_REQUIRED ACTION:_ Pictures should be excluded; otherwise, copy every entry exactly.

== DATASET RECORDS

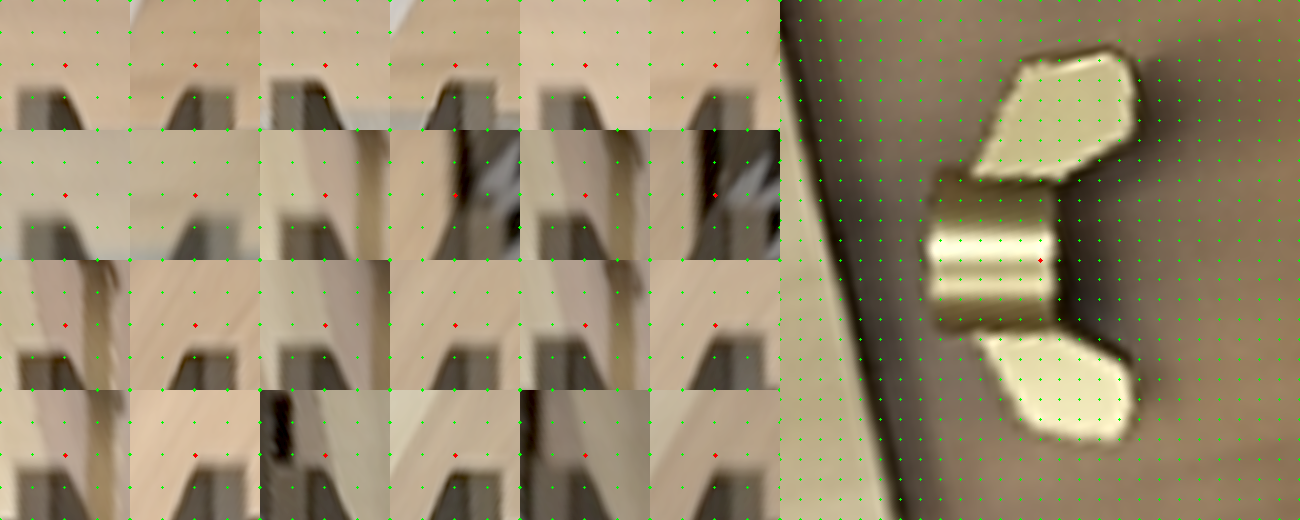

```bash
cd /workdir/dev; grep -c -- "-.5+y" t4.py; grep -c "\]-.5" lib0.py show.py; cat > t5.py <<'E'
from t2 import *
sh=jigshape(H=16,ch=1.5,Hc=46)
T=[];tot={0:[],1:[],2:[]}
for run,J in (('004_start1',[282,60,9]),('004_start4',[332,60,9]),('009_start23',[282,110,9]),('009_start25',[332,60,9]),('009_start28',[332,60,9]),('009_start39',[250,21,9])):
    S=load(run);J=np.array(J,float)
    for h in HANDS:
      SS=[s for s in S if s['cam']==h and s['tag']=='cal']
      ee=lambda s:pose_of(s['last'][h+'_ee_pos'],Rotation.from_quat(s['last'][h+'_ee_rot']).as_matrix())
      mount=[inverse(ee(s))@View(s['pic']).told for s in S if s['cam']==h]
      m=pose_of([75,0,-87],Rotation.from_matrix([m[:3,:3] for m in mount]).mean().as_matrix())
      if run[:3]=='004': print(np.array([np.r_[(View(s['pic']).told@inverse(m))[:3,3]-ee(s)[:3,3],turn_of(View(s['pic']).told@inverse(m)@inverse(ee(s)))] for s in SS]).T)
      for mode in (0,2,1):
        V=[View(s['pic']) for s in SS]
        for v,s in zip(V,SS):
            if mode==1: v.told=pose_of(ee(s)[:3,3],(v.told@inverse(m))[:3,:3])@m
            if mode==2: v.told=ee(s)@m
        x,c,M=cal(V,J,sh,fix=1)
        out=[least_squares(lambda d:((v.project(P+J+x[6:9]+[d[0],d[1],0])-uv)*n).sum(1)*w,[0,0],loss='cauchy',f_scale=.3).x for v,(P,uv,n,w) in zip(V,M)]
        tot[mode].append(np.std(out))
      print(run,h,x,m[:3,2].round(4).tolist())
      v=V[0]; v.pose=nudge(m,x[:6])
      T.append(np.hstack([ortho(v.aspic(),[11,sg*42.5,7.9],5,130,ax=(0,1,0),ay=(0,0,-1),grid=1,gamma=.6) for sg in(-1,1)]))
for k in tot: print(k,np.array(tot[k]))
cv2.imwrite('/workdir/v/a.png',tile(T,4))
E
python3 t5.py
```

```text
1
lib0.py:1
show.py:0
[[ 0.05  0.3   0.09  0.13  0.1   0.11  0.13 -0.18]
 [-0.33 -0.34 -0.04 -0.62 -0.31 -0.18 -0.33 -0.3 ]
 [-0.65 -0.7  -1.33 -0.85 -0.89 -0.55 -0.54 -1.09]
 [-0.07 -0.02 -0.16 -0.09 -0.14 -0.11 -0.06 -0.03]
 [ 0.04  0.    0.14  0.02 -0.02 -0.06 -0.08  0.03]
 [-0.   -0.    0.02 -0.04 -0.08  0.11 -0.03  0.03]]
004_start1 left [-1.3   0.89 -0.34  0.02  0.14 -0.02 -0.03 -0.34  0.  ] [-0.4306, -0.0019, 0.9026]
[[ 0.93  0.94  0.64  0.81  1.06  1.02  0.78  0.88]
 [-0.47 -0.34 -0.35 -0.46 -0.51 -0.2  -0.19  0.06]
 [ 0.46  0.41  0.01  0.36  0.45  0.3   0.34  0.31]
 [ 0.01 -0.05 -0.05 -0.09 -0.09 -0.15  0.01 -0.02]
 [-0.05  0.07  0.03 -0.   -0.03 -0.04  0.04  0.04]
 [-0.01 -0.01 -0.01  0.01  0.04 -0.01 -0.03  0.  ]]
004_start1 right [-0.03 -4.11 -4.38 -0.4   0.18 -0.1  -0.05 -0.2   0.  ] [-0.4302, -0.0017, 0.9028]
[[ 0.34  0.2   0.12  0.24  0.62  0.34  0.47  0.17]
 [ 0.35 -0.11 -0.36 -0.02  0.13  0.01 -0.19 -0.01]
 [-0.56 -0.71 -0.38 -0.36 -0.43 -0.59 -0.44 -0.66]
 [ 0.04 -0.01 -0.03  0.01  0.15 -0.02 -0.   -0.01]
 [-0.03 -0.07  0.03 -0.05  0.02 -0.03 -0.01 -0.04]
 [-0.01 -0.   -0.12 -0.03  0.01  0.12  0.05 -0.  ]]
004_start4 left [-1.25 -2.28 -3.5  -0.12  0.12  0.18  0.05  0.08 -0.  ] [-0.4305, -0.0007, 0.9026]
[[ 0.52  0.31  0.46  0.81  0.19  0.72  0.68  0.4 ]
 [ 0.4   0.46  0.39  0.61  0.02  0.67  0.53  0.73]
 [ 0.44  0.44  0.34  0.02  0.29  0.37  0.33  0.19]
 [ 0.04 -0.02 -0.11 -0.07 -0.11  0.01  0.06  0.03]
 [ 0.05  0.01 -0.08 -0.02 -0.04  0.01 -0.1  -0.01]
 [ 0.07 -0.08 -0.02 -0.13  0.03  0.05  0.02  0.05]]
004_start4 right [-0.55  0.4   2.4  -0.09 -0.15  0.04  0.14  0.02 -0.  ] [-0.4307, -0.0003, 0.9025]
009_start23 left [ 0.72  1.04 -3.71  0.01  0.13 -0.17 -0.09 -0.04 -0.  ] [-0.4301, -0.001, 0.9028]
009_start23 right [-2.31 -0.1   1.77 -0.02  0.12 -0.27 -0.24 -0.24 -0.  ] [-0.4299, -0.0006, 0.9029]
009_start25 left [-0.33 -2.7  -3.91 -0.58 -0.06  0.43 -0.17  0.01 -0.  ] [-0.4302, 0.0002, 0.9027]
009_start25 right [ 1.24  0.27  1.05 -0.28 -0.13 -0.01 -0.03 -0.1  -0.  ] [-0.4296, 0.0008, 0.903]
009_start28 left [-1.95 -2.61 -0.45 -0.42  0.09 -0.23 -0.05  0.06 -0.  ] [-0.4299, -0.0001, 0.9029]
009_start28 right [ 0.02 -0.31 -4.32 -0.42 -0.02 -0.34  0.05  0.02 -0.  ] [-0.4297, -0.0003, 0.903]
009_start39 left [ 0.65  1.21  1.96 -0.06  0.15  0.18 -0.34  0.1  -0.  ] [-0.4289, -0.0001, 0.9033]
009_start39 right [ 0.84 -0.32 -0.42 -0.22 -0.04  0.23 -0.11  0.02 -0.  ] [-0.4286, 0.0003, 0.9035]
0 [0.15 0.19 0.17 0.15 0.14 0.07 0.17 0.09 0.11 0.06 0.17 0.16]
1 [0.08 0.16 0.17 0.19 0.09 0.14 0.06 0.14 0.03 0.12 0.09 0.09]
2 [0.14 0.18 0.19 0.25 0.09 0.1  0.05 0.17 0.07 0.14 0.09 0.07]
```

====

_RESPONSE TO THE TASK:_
```bash
cd /workdir/dev; grep -c -- "-.5+y" t4.py; grep -c "\]-.5" lib0.py show.py; cat > t5.py <<'E'
from t2 import *
sh=jigshape(H=16,ch=1.5,Hc=46)
T=[];tot={0:[],1:[],2:[]}
for run,J in (('004_start1',[282,60,9]),('004_start4',[332,60,9]),('009_start23',[282,110,9]),('009_start25',[332,60,9]),('009_start28',[332,60,9]),('009_start39',[250,21,9])):
    S=load(run);J=np.array(J,float)
    for h in HANDS:
      SS=[s for s in S if s['cam']==h and s['tag']=='cal']
      ee=lambda s:pose_of(s['last'][h+'_ee_pos'],Rotation.from_quat(s['last'][h+'_ee_rot']).as_matrix())
      mount=[inverse(ee(s))@View(s['pic']).told for s in S if s['cam']==h]
      m=pose_of([75,0,-87],Rotation.from_matrix([m[:3,:3] for m in mount]).mean().as_matrix())
      if run[:3]=='004': print(np.array([np.r_[(View(s['pic']).told@inverse(m))[:3,3]-ee(s)[:3,3],turn_of(View(s['pic']).told@inverse(m)@inverse(ee(s)))] for s in SS]).T)
      for mode in (0,2,1):
        V=[View(s['pic']) for s in SS]
        for v,s in zip(V,SS):
            if mode==1: v.told=pose_of(ee(s)[:3,3],(v.told@inverse(m))[:3,:3])@m
            if mode==2: v.told=ee(s)@m
        x,c,M=cal(V,J,sh,fix=1)
        out=[least_squares(lambda d:((v.project(P+J+x[6:9]+[d[0],d[1],0])-uv)*n).sum(1)*w,[0,0],loss='cauchy',f_scale=.3).x for v,(P,uv,n,w) in zip(V,M)]
        tot[mode].append(np.std(out))
      print(run,h,x,m[:3,2].round(4).tolist())
      v=V[0]; v.pose=nudge(m,x[:6])
      T.append(np.hstack([ortho(v.aspic(),[11,sg*42.5,7.9],5,130,ax=(0,1,0),ay=(0,0,-1),grid=1,gamma=.6) for sg in(-1,1)]))
for k in tot: print(k,np.array(tot[k]))
cv2.imwrite('/workdir/v/a.png',tile(T,4))
E
python3 t5.py
```

```text
1
lib0.py:1
show.py:0
[[ 0.05  0.3   0.09  0.13  0.1   0.11  0.13 -0.18]
 [-0.33 -0.34 -0.04 -0.62 -0.31 -0.18 -0.33 -0.3 ]
 [-0.65 -0.7  -1.33 -0.85 -0.89 -0.55 -0.54 -1.09]
 [-0.07 -0.02 -0.16 -0.09 -0.14 -0.11 -0.06 -0.03]
 [ 0.04  0.    0.14  0.02 -0.02 -0.06 -0.08  0.03]
 [-0.   -0.    0.02 -0.04 -0.08  0.11 -0.03  0.03]]
004_start1 left [-1.3   0.89 -0.34  0.02  0.14 -0.02 -0.03 -0.34  0.  ] [-0.4306, -0.0019, 0.9026]
[[ 0.93  0.94  0.64  0.81  1.06  1.02  0.78  0.88]
 [-0.47 -0.34 -0.35 -0.46 -0.51 -0.2  -0.19  0.06]
 [ 0.46  0.41  0.01  0.36  0.45  0.3   0.34  0.31]
 [ 0.01 -0.05 -0.05 -0.09 -0.09 -0.15  0.01 -0.02]
 [-0.05  0.07  0.03 -0.   -0.03 -0.04  0.04  0.04]
 [-0.01 -0.01 -0.01  0.01  0.04 -0.01 -0.03  0.  ]]
004_start1 right [-0.03 -4.11 -4.38 -0.4   0.18 -0.1  -0.05 -0.2   0.  ] [-0.4302, -0.0017, 0.9028]
[[ 0.34  0.2   0.12  0.24  0.62  0.34  0.47  0.17]
 [ 0.35 -0.11 -0.36 -0.02  0.13  0.01 -0.19 -0.01]
 [-0.56 -0.71 -0.38 -0.36 -0.43 -0.59 -0.44 -0.66]
 [ 0.04 -0.01 -0.03  0.01  0.15 -0.02 -0.   -0.01]
 [-0.03 -0.07  0.03 -0.05  0.02 -0.03 -0.01 -0.04]
 [-0.01 -0.   -0.12 -0.03  0.01  0.12  0.05 -0.  ]]
004_start4 left [-1.25 -2.28 -3.5  -0.12  0.12  0.18  0.05  0.08 -0.  ] [-0.4305, -0.0007, 0.9026]
[[ 0.52  0.31  0.46  0.81  0.19  0.72  0.68  0.4 ]
 [ 0.4   0.46  0.39  0.61  0.02  0.67  0.53  0.73]
 [ 0.44  0.44  0.34  0.02  0.29  0.37  0.33  0.19]
 [ 0.04 -0.02 -0.11 -0.07 -0.11  0.01  0.06  0.03]
 [ 0.05  0.01 -0.08 -0.02 -0.04  0.01 -0.1  -0.01]
 [ 0.07 -0.08 -0.02 -0.13  0.03  0.05  0.02  0.05]]
004_start4 right [-0.55  0.4   2.4  -0.09 -0.15  0.04  0.14  0.02 -0.  ] [-0.4307, -0.0003, 0.9025]
009_start23 left [ 0.72  1.04 -3.71  0.01  0.13 -0.17 -0.09 -0.04 -0.  ] [-0.4301, -0.001, 0.9028]
009_start23 right [-2.31 -0.1   1.77 -0.02  0.12 -0.27 -0.24 -0.24 -0.  ] [-0.4299, -0.0006, 0.9029]
009_start25 left [-0.33 -2.7  -3.91 -0.58 -0.06  0.43 -0.17  0.01 -0.  ] [-0.4302, 0.0002, 0.9027]
009_start25 right [ 1.24  0.27  1.05 -0.28 -0.13 -0.01 -0.03 -0.1  -0.  ] [-0.4296, 0.0008, 0.903]
009_start28 left [-1.95 -2.61 -0.45 -0.42  0.09 -0.23 -0.05  0.06 -0.  ] [-0.4299, -0.0001, 0.9029]
009_start28 right [ 0.02 -0.31 -4.32 -0.42 -0.02 -0.34  0.05  0.02 -0.  ] [-0.4297, -0.0003, 0.903]
009_start39 left [ 0.65  1.21  1.96 -0.06  0.15  0.18 -0.34  0.1  -0.  ] [-0.4289, -0.0001, 0.9033]
009_start39 right [ 0.84 -0.32 -0.42 -0.22 -0.04  0.23 -0.11  0.02 -0.  ] [-0.4286, 0.0003, 0.9035]
0 [0.15 0.19 0.17 0.15 0.14 0.07 0.17 0.09 0.11 0.06 0.17 0.16]
1 [0.08 0.16 0.17 0.19 0.09 0.14 0.06 0.14 0.03 0.12 0.09 0.09]
2 [0.14 0.18 0.19 0.25 0.09 0.1  0.05 0.17 0.07 0.14 0.09 0.07]
```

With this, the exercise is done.